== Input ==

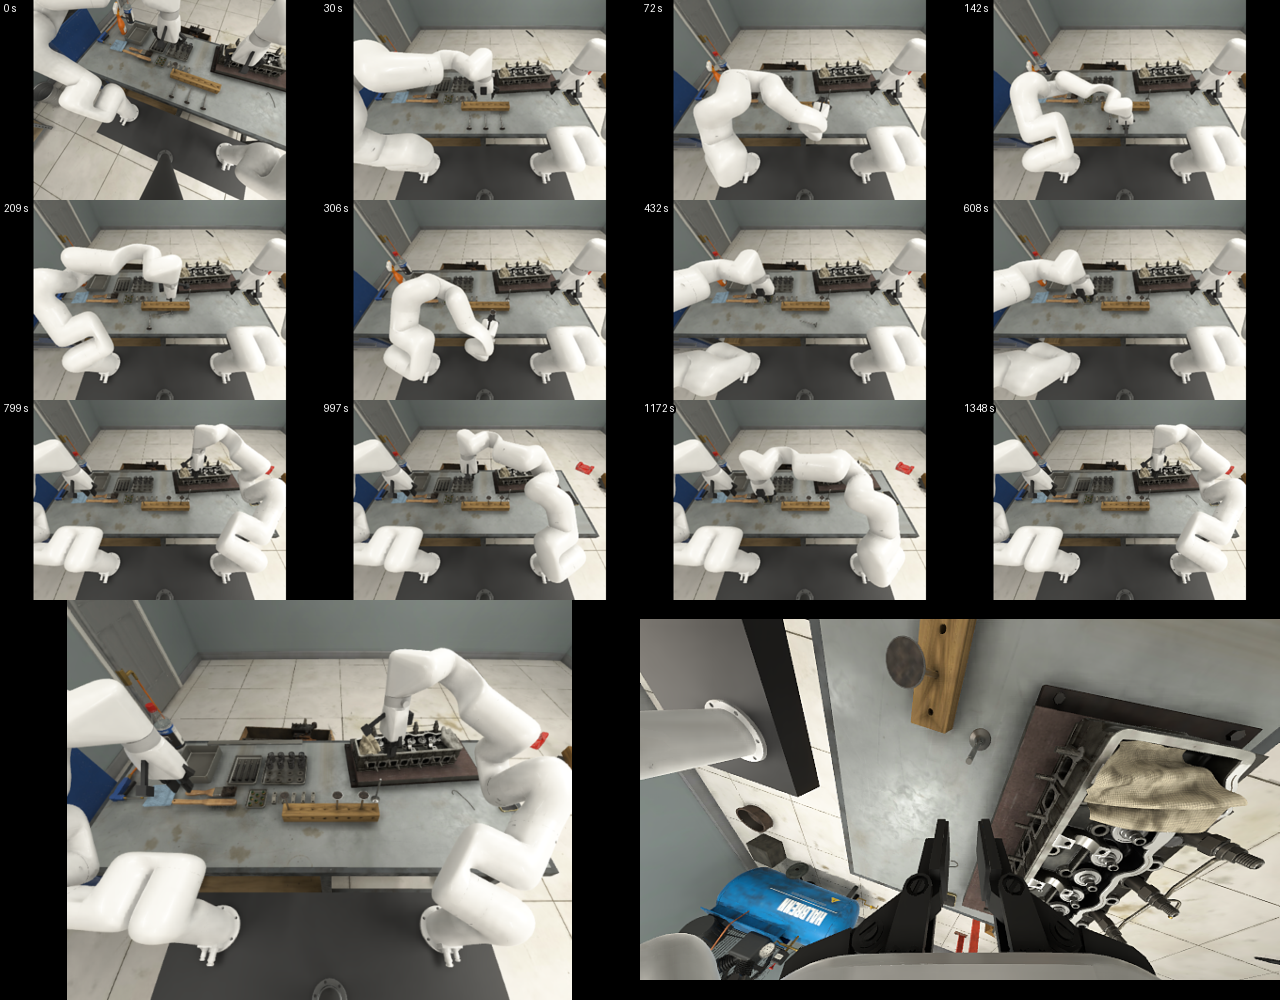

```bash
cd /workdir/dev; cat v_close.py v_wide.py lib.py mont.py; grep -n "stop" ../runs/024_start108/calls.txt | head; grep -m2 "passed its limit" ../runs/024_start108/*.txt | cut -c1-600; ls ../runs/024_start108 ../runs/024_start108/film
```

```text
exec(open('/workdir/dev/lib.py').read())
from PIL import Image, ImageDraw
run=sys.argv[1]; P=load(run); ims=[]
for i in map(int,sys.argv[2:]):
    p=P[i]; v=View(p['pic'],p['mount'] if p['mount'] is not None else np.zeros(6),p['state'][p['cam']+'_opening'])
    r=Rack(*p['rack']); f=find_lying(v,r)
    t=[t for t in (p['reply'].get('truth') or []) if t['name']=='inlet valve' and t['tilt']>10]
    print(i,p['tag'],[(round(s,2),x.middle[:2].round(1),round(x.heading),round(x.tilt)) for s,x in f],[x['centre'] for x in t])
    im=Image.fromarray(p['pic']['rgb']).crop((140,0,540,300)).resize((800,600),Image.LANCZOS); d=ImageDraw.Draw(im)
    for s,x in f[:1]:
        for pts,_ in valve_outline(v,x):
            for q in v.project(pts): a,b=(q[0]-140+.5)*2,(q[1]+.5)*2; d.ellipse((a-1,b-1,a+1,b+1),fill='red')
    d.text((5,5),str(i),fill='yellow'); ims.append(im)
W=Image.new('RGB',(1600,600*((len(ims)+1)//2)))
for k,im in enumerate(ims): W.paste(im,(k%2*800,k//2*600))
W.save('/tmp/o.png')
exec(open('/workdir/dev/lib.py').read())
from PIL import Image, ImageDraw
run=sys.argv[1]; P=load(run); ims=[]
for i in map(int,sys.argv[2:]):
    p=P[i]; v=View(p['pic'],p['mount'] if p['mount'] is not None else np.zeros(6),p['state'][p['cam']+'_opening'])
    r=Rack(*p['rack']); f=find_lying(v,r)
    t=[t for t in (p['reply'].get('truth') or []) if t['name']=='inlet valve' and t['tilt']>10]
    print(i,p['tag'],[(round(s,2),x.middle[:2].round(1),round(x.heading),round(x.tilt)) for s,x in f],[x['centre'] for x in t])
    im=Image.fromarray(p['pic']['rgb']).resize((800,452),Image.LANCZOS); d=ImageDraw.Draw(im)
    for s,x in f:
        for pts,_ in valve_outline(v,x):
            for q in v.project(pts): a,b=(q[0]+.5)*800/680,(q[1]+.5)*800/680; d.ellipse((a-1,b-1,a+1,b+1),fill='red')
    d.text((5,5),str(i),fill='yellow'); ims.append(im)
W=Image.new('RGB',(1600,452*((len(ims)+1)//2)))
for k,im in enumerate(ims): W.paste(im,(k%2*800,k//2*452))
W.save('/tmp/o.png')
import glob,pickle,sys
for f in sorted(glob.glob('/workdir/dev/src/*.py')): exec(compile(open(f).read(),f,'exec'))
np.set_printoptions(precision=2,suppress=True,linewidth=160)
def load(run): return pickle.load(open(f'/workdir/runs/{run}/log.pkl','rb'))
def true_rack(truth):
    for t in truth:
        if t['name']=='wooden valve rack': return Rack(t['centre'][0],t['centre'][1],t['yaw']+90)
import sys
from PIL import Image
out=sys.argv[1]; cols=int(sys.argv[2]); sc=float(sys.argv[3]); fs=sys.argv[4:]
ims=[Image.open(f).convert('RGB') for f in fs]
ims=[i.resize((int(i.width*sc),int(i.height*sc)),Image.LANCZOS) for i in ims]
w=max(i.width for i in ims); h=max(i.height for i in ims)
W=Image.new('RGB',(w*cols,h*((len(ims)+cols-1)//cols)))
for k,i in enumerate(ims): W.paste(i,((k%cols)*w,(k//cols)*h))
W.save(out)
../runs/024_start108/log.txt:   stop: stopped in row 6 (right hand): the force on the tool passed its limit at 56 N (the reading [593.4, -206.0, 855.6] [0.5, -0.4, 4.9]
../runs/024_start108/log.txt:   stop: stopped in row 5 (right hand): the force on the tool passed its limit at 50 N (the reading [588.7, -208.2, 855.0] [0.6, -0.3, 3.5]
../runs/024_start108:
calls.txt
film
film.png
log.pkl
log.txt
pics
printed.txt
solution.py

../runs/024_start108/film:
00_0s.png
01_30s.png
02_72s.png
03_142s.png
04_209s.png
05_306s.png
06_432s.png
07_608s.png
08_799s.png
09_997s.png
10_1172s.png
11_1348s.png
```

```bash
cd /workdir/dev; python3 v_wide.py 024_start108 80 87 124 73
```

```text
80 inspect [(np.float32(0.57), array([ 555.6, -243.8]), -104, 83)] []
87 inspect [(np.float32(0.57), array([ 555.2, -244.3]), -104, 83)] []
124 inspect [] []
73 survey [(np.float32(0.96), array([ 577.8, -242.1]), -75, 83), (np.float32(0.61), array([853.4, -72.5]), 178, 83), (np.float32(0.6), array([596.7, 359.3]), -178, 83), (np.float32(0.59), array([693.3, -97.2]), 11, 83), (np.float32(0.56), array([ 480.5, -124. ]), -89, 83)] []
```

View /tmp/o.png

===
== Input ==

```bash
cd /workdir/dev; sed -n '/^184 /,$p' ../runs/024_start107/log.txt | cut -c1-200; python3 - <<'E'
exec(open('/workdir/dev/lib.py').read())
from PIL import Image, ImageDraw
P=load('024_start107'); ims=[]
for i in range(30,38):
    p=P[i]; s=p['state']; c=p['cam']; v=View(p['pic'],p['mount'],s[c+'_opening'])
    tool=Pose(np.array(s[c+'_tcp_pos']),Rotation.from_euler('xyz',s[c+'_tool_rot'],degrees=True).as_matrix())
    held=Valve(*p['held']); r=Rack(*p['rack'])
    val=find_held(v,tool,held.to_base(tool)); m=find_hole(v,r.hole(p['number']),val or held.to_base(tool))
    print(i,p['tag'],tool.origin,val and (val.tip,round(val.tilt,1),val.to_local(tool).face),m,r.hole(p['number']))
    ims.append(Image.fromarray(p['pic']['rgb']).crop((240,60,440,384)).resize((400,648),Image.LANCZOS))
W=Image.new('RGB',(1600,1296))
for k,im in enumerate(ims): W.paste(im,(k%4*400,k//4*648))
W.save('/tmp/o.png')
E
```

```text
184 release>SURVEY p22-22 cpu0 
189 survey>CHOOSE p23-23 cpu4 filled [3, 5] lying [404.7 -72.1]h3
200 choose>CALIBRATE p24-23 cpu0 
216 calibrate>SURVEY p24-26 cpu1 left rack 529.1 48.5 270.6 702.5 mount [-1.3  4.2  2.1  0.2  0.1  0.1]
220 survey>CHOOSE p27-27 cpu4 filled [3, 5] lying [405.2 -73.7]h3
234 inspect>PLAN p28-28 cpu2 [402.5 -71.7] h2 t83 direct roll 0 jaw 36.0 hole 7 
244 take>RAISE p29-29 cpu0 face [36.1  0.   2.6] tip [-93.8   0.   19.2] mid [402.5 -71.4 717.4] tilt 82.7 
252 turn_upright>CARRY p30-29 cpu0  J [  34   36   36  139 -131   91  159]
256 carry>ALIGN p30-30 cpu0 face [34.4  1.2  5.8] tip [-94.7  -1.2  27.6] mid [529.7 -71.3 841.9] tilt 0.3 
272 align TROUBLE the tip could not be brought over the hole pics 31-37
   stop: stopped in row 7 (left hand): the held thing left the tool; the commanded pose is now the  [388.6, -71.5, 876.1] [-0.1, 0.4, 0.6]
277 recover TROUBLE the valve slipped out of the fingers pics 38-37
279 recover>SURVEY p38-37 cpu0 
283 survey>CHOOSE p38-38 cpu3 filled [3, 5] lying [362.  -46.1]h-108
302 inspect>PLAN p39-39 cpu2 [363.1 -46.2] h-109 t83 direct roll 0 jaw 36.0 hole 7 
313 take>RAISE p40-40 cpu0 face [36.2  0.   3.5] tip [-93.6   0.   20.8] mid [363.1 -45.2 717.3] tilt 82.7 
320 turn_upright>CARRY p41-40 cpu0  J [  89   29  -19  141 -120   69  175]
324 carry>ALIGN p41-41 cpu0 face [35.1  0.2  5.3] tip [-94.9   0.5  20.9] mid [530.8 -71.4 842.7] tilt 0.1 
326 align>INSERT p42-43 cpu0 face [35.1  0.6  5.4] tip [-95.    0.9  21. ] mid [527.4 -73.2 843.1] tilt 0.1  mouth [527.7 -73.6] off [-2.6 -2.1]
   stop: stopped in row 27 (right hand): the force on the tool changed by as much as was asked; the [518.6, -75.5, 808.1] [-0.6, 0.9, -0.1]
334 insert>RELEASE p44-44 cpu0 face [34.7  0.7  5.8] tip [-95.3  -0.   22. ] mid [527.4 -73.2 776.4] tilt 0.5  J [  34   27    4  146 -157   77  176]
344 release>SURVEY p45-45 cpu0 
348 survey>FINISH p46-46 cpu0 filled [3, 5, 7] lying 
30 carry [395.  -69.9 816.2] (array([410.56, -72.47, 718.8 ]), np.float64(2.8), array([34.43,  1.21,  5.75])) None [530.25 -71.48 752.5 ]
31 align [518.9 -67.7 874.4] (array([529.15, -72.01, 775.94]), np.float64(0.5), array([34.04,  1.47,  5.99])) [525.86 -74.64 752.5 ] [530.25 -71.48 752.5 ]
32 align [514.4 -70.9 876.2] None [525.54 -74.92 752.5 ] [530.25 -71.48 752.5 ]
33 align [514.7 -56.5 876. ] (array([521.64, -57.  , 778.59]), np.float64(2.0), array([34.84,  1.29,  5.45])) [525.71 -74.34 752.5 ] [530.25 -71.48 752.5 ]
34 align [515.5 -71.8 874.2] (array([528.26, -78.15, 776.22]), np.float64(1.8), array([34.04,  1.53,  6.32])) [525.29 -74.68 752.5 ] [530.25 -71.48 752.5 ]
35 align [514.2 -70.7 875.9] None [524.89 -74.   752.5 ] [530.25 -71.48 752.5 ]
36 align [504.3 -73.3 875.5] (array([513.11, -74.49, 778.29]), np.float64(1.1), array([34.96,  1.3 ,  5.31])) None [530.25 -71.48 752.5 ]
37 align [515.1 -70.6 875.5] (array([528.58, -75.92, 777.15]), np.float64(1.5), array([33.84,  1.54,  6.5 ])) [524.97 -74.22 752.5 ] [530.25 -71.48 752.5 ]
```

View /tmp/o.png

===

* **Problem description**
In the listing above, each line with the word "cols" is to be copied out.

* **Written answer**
out=sys.argv[1]; cols=int(sys.argv[2]); sc=float(sys.argv[3]); fs=sys.argv[4:]
W=Image.new('RGB',(w*cols,h*((len(ims)+cols-1)//cols)))
for k,i in enumerate(ims): W.paste(i,((k%cols)*w,(k//cols)*h))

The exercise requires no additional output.